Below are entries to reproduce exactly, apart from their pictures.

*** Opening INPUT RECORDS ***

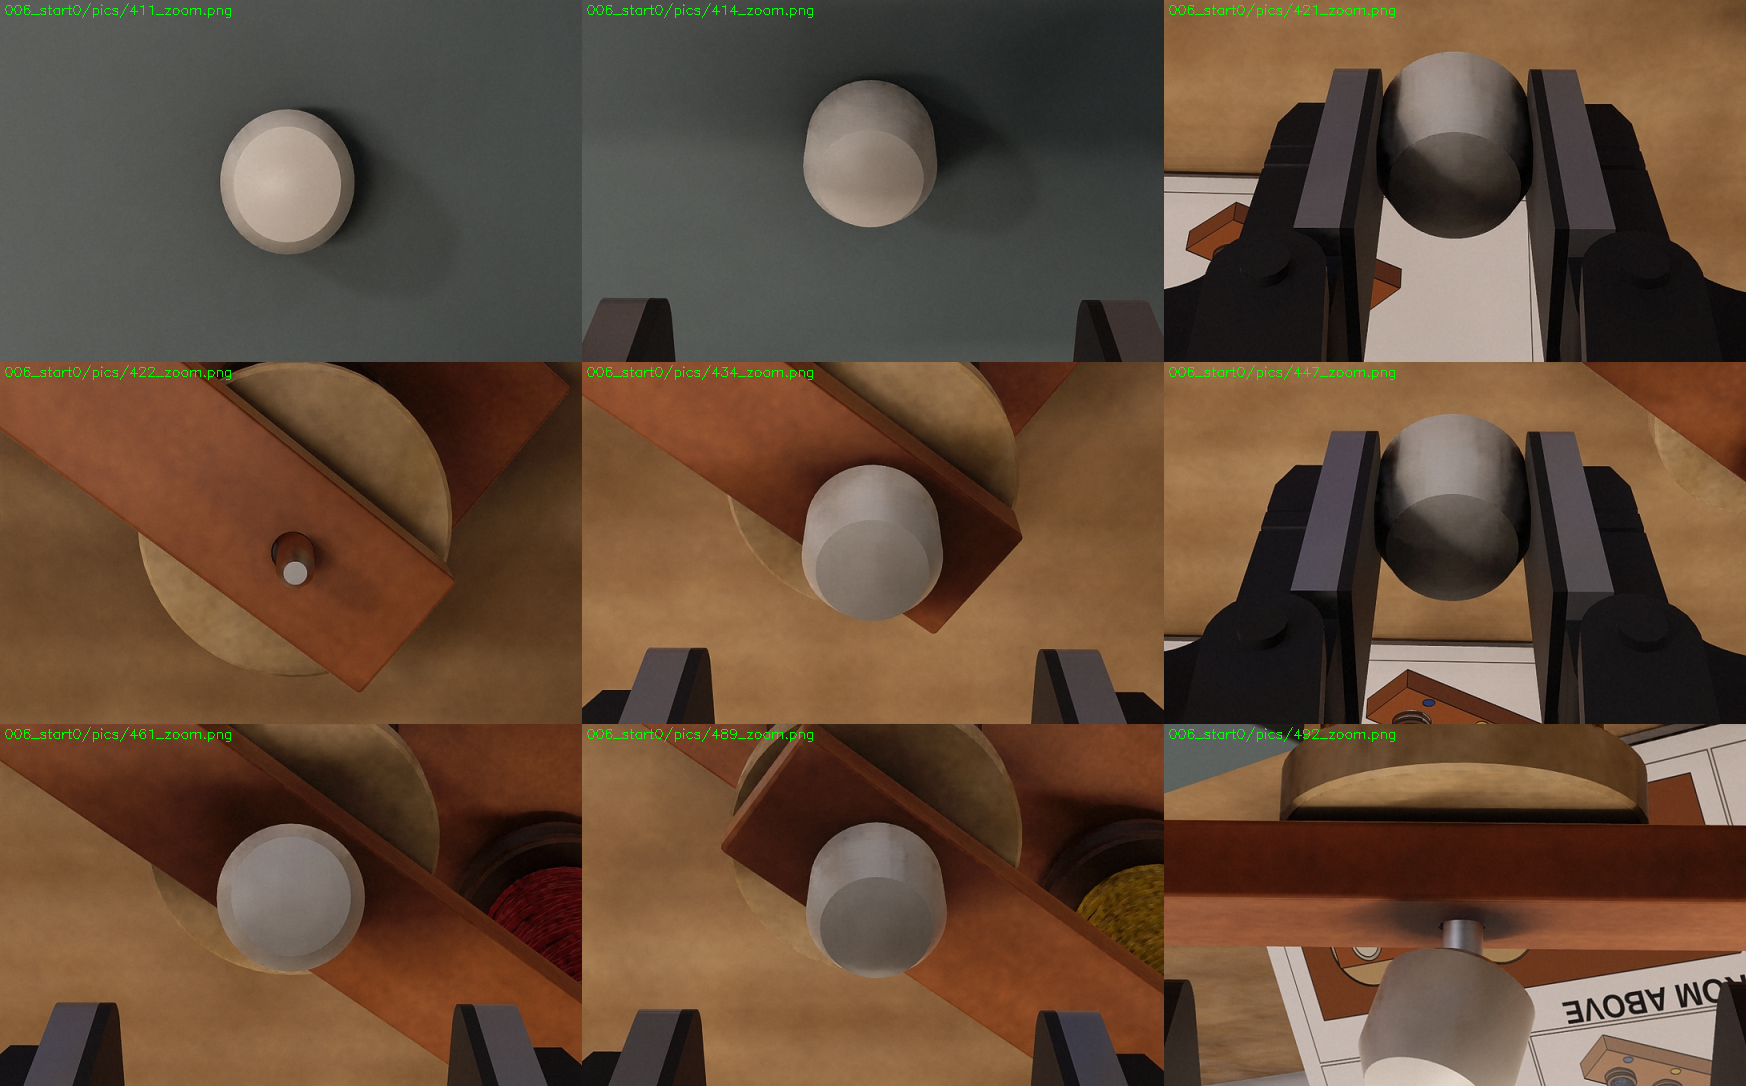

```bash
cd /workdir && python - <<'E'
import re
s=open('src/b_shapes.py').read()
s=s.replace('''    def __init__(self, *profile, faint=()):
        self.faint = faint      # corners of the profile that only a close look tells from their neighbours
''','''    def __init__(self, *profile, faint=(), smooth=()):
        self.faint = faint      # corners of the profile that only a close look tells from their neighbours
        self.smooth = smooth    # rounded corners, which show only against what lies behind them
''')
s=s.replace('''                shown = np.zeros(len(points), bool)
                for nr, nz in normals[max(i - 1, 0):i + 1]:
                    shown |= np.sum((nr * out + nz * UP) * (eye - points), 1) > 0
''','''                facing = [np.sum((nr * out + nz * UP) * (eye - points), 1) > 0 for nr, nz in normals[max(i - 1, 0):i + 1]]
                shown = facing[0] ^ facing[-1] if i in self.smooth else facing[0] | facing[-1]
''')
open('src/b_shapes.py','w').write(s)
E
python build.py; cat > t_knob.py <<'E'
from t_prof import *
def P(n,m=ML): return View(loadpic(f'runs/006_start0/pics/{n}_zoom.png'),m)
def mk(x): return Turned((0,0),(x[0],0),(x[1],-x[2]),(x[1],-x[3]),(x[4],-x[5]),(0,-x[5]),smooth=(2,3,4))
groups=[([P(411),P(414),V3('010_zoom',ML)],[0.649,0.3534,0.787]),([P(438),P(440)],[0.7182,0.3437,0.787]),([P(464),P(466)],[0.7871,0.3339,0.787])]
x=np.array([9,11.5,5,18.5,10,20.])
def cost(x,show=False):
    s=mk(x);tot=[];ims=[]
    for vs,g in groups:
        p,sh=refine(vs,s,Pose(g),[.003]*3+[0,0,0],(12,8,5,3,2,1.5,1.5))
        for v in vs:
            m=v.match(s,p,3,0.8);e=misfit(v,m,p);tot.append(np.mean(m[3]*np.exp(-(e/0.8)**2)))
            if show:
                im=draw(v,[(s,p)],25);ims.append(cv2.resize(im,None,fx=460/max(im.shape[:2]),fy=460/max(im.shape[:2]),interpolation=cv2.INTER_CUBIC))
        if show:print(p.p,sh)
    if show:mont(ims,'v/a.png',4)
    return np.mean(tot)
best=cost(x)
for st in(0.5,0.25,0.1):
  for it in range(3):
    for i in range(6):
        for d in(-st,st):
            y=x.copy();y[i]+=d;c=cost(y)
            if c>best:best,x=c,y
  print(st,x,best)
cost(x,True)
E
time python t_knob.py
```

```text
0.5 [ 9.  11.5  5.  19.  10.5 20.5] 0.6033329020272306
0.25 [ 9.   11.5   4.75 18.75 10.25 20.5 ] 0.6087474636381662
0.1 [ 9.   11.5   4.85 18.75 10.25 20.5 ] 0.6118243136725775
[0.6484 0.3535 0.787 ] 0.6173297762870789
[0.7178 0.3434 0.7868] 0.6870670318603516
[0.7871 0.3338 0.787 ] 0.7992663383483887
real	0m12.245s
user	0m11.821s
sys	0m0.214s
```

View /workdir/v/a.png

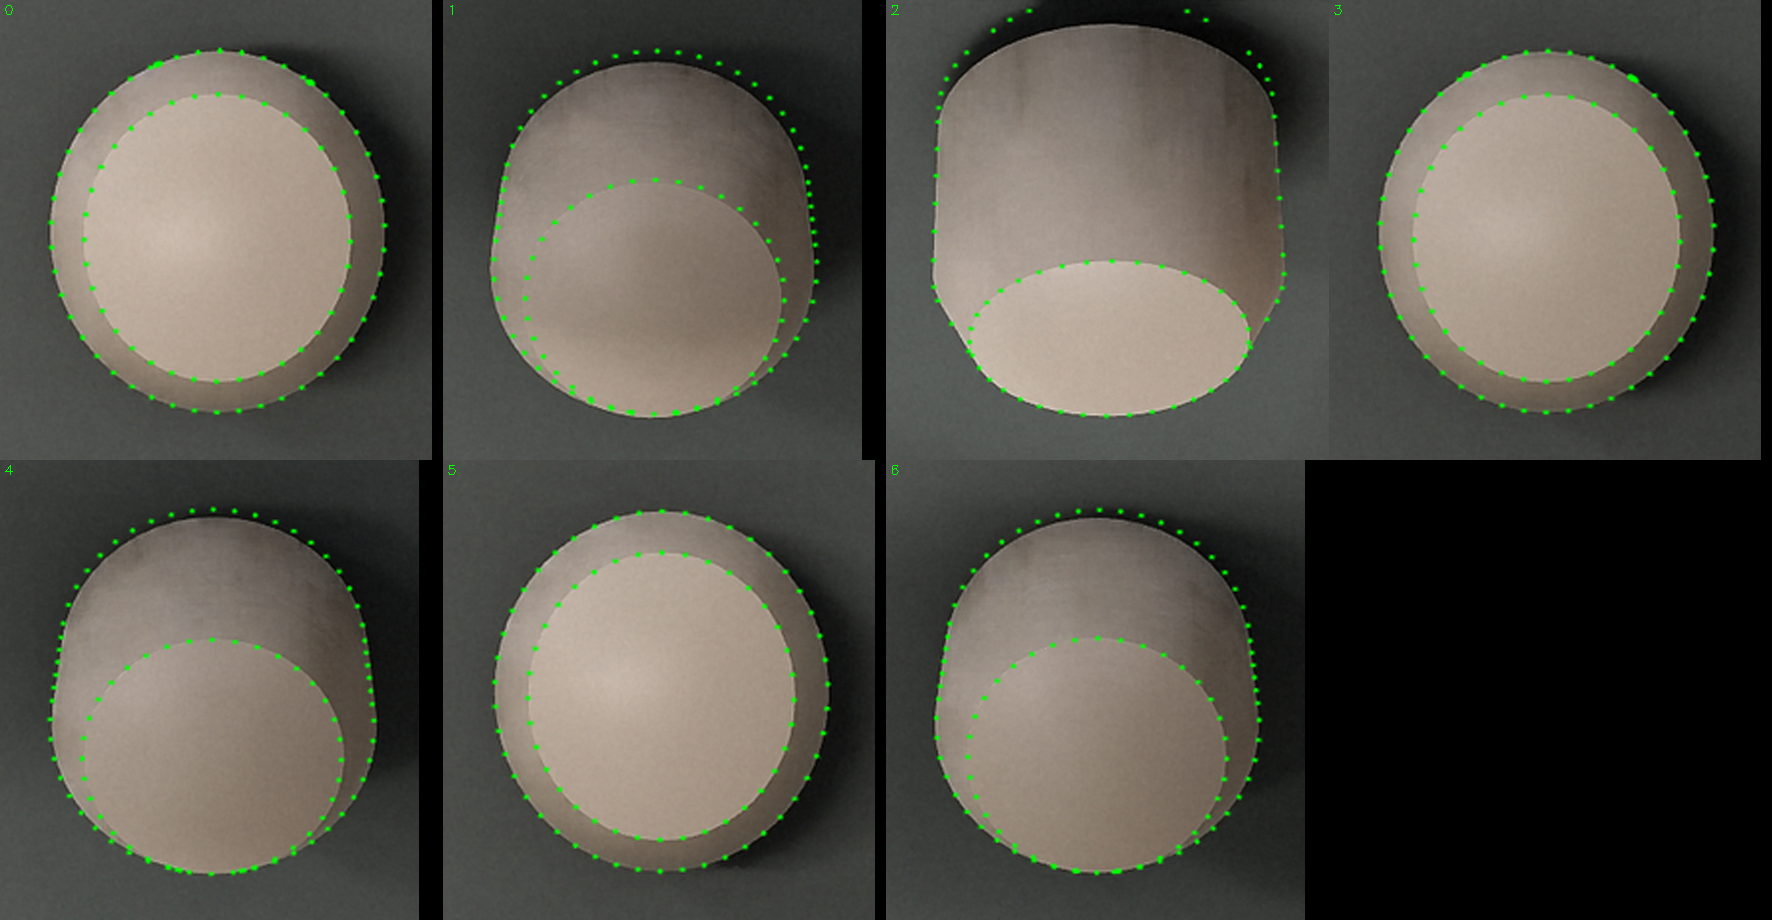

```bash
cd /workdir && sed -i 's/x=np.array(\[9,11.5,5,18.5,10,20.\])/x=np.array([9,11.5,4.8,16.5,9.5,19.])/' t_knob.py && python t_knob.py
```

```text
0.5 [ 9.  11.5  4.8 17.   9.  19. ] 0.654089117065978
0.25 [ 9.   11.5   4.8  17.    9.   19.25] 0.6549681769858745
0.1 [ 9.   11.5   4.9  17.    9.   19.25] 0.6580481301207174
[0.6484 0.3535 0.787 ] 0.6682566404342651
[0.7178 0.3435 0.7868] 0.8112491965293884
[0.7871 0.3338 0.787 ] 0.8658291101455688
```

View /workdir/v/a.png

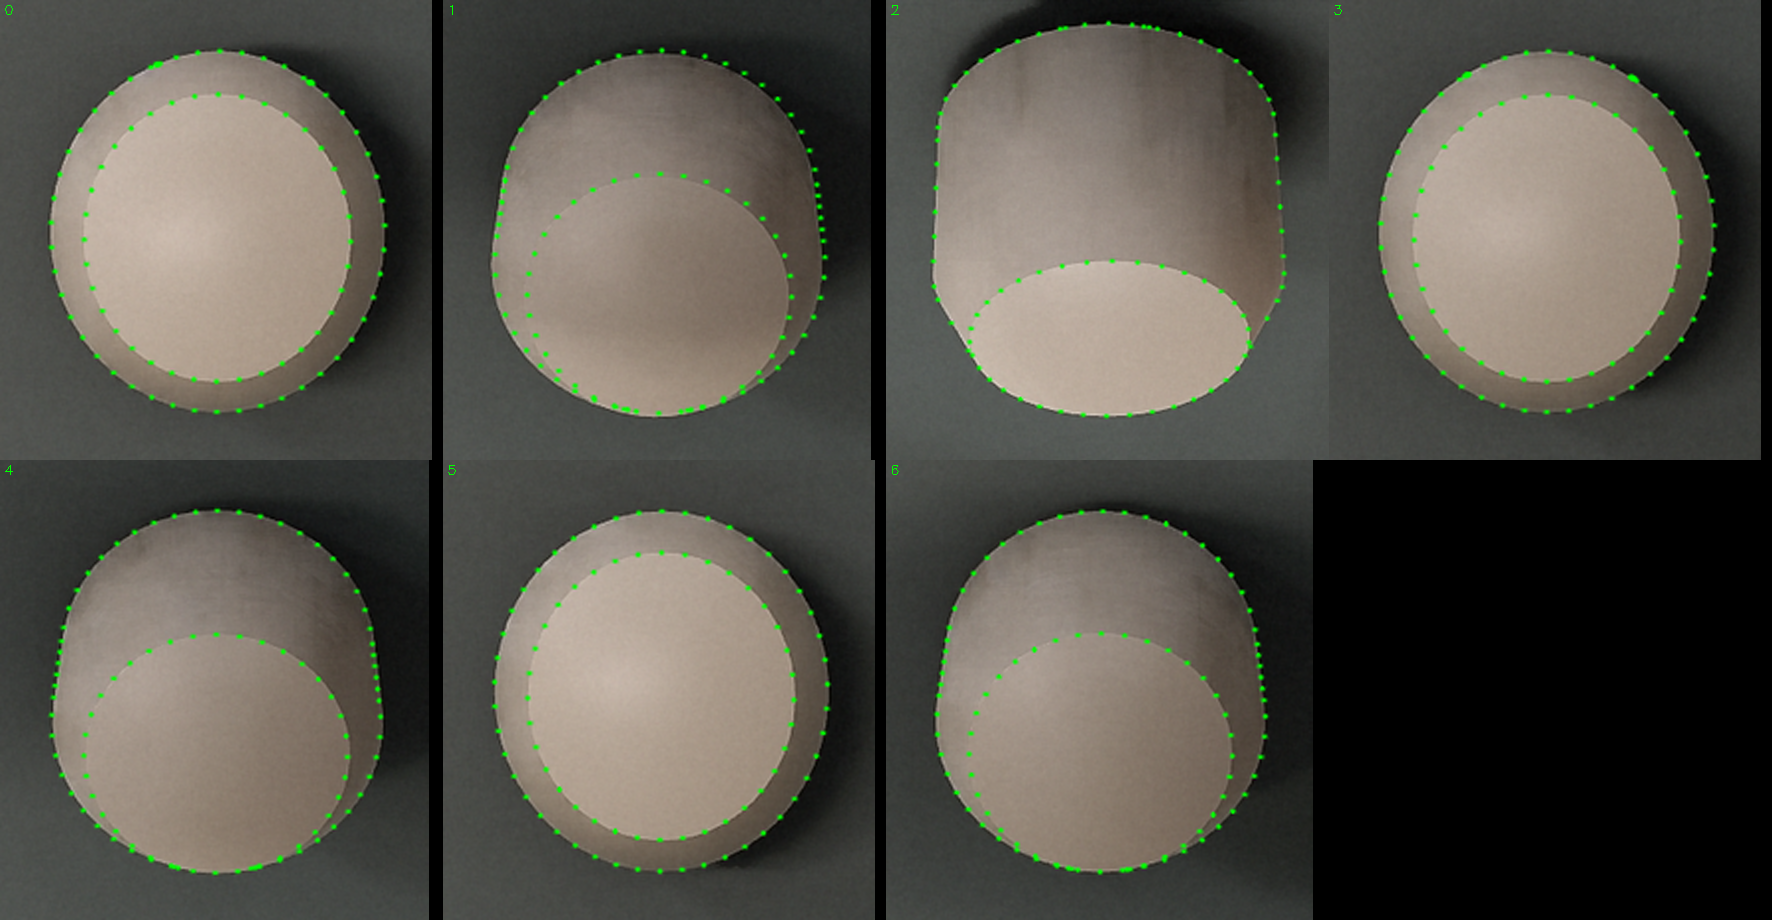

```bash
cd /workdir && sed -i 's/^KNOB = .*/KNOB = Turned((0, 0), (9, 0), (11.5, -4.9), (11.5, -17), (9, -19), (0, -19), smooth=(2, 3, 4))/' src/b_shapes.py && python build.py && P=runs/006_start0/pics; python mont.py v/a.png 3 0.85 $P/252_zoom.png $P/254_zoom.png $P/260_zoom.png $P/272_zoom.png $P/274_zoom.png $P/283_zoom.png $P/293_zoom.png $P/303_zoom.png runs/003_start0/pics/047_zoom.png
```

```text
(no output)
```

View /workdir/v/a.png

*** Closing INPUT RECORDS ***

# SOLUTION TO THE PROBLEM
```bash
cd /workdir && python - <<'E'
import re
s=open('src/b_shapes.py').read()
s=s.replace('''    def __init__(self, *profile, faint=()):
        self.faint = faint      # corners of the profile that only a close look tells from their neighbours
''','''    def __init__(self, *profile, faint=(), smooth=()):
        self.faint = faint      # corners of the profile that only a close look tells from their neighbours
        self.smooth = smooth    # rounded corners, which show only against what lies behind them
''')
s=s.replace('''                shown = np.zeros(len(points), bool)
                for nr, nz in normals[max(i - 1, 0):i + 1]:
                    shown |= np.sum((nr * out + nz * UP) * (eye - points), 1) > 0
''','''                facing = [np.sum((nr * out + nz * UP) * (eye - points), 1) > 0 for nr, nz in normals[max(i - 1, 0):i + 1]]
                shown = facing[0] ^ facing[-1] if i in self.smooth else facing[0] | facing[-1]
''')
open('src/b_shapes.py','w').write(s)
E
python build.py; cat > t_knob.py <<'E'
from t_prof import *
def P(n,m=ML): return View(loadpic(f'runs/006_start0/pics/{n}_zoom.png'),m)
def mk(x): return Turned((0,0),(x[0],0),(x[1],-x[2]),(x[1],-x[3]),(x[4],-x[5]),(0,-x[5]),smooth=(2,3,4))
groups=[([P(411),P(414),V3('010_zoom',ML)],[0.649,0.3534,0.787]),([P(438),P(440)],[0.7182,0.3437,0.787]),([P(464),P(466)],[0.7871,0.3339,0.787])]
x=np.array([9,11.5,5,18.5,10,20.])
def cost(x,show=False):
    s=mk(x);tot=[];ims=[]
    for vs,g in groups:
        p,sh=refine(vs,s,Pose(g),[.003]*3+[0,0,0],(12,8,5,3,2,1.5,1.5))
        for v in vs:
            m=v.match(s,p,3,0.8);e=misfit(v,m,p);tot.append(np.mean(m[3]*np.exp(-(e/0.8)**2)))
            if show:
                im=draw(v,[(s,p)],25);ims.append(cv2.resize(im,None,fx=460/max(im.shape[:2]),fy=460/max(im.shape[:2]),interpolation=cv2.INTER_CUBIC))
        if show:print(p.p,sh)
    if show:mont(ims,'v/a.png',4)
    return np.mean(tot)
best=cost(x)
for st in(0.5,0.25,0.1):
  for it in range(3):
    for i in range(6):
        for d in(-st,st):
            y=x.copy();y[i]+=d;c=cost(y)
            if c>best:best,x=c,y
  print(st,x,best)
cost(x,True)
E
time python t_knob.py
```

```text
0.5 [ 9.  11.5  5.  19.  10.5 20.5] 0.6033329020272306
0.25 [ 9.   11.5   4.75 18.75 10.25 20.5 ] 0.6087474636381662
0.1 [ 9.   11.5   4.85 18.75 10.25 20.5 ] 0.6118243136725775
[0.6484 0.3535 0.787 ] 0.6173297762870789
[0.7178 0.3434 0.7868] 0.6870670318603516
[0.7871 0.3338 0.787 ] 0.7992663383483887
real	0m12.245s
user	0m11.821s
sys	0m0.214s
```

View /workdir/v/a.png


```bash
cd /workdir && sed -i 's/x=np.array(\[9,11.5,5,18.5,10,20.\])/x=np.array([9,11.5,4.8,16.5,9.5,19.])/' t_knob.py && python t_knob.py
```

```text
0.5 [ 9.  11.5  4.8 17.   9.  19. ] 0.654089117065978
0.25 [ 9.   11.5   4.8  17.    9.   19.25] 0.6549681769858745
0.1 [ 9.   11.5   4.9  17.    9.   19.25] 0.6580481301207174
[0.6484 0.3535 0.787 ] 0.6682566404342651
[0.7178 0.3435 0.7868] 0.8112491965293884
[0.7871 0.3338 0.787 ] 0.8658291101455688
```

View /workdir/v/a.png


```bash
cd /workdir && sed -i 's/^KNOB = .*/KNOB = Turned((0, 0), (9, 0), (11.5, -4.9), (11.5, -17), (9, -19), (0, -19), smooth=(2, 3, 4))/' src/b_shapes.py && python build.py && P=runs/006_start0/pics; python mont.py v/a.png 3 0.85 $P/252_zoom.png $P/254_zoom.png $P/260_zoom.png $P/272_zoom.png $P/274_zoom.png $P/283_zoom.png $P/293_zoom.png $P/303_zoom.png runs/003_start0/pics/047_zoom.png
```

```text
(no output)
```

View /workdir/v/a.png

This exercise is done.